Planning for retirement can be complex, as anyone nearing the end of their working life will tell you. Yet, navigating the myriad of choices, both socially and financially, doesn’t have to be such a mystery. Here are a few tips to help you avoid common mistakes that retirees often make:
1. Failing to have a plan
Many retirees have several streams of income to provide for them during their retirement. Making the most out of those revenue streams is vital to a stress free retirement, as imprudent investment or inadequate planning can lead to unnecessary worries.

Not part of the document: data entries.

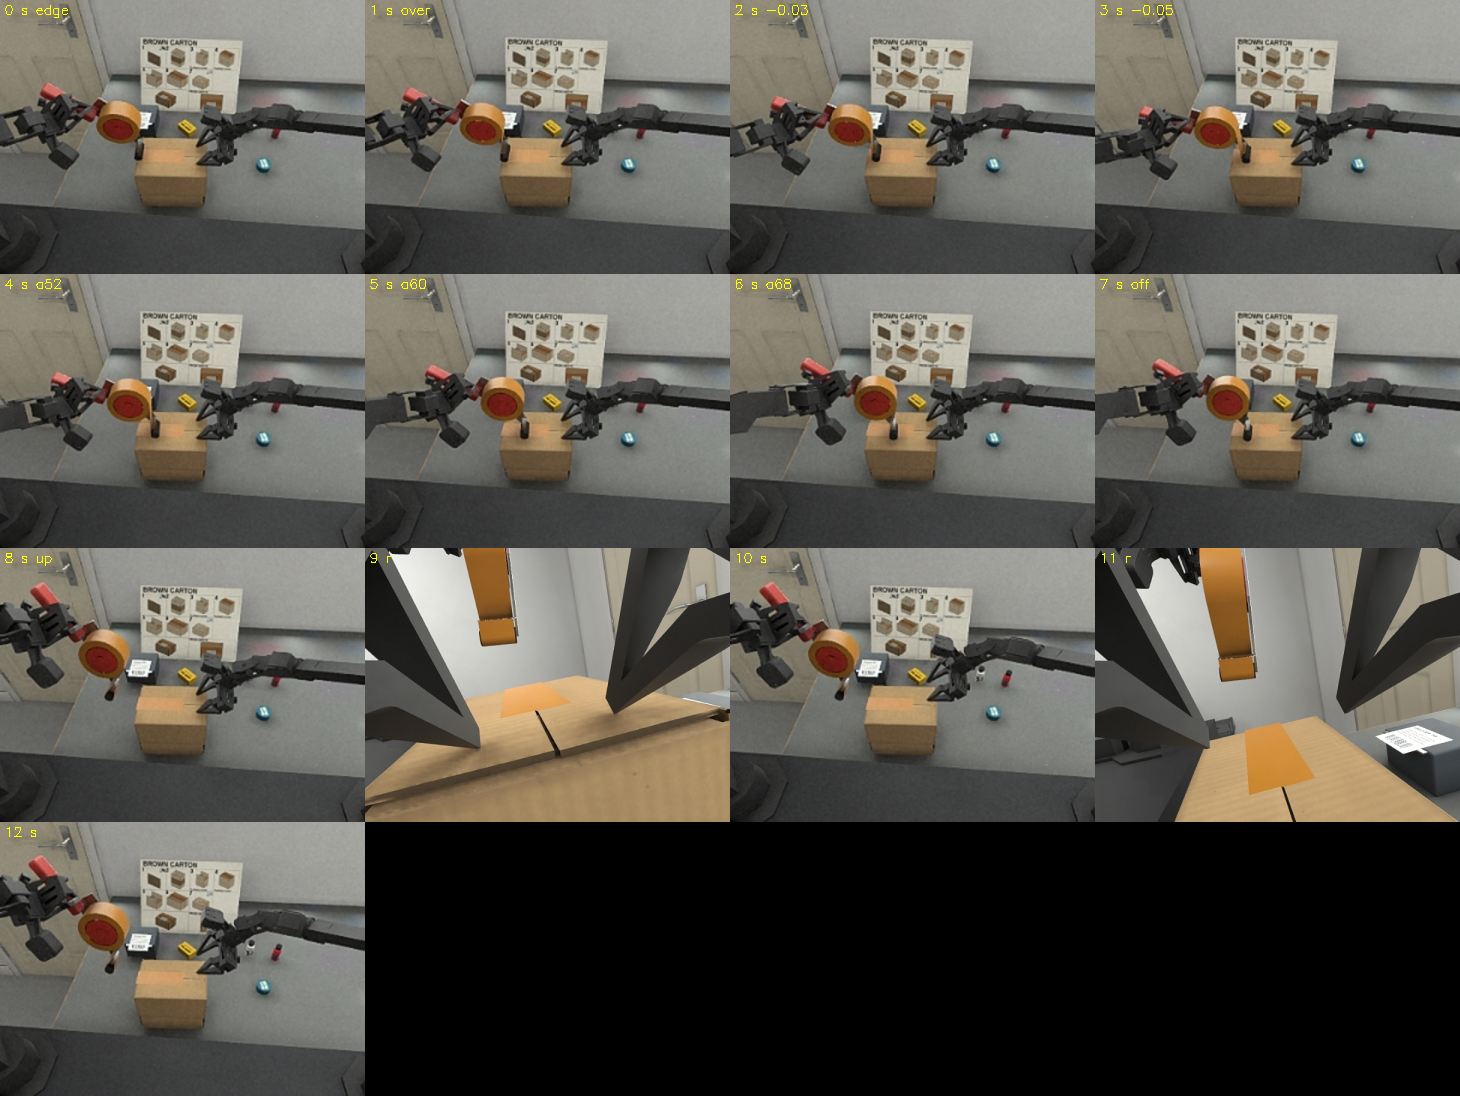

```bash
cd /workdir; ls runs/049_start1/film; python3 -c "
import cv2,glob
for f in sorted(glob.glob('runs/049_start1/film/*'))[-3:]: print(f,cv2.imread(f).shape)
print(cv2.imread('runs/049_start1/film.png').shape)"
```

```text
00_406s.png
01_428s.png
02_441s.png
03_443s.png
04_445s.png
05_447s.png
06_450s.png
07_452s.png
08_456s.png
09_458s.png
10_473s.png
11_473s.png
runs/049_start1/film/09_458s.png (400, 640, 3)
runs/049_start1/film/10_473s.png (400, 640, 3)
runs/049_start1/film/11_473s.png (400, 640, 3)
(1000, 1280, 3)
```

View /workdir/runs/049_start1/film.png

We recommend getting in contact with a local financial adviser in order to set out a plan that’ll let you focus less on worrying about income and more on enjoying your well-earned retirement.
2. Spending your pension fund first
If you put back spending your pension fund and exhaust other available cash and investments first, you could keep more of your money sheltered from the taxman. Not using your pension fund until you have to could help the beneficiaries of your estate avoid inheritance tax (IHT).
3. Not taking advantage of the concessions
There are a huge number of price reductions for pensioners over a certain age. This ranges from reduced prices of cinema tickets to discounts on train fares. If you’re at or in retirement, we recommend you take full advantage of these discounts as every penny saved provides greater financial security for yourself and your family.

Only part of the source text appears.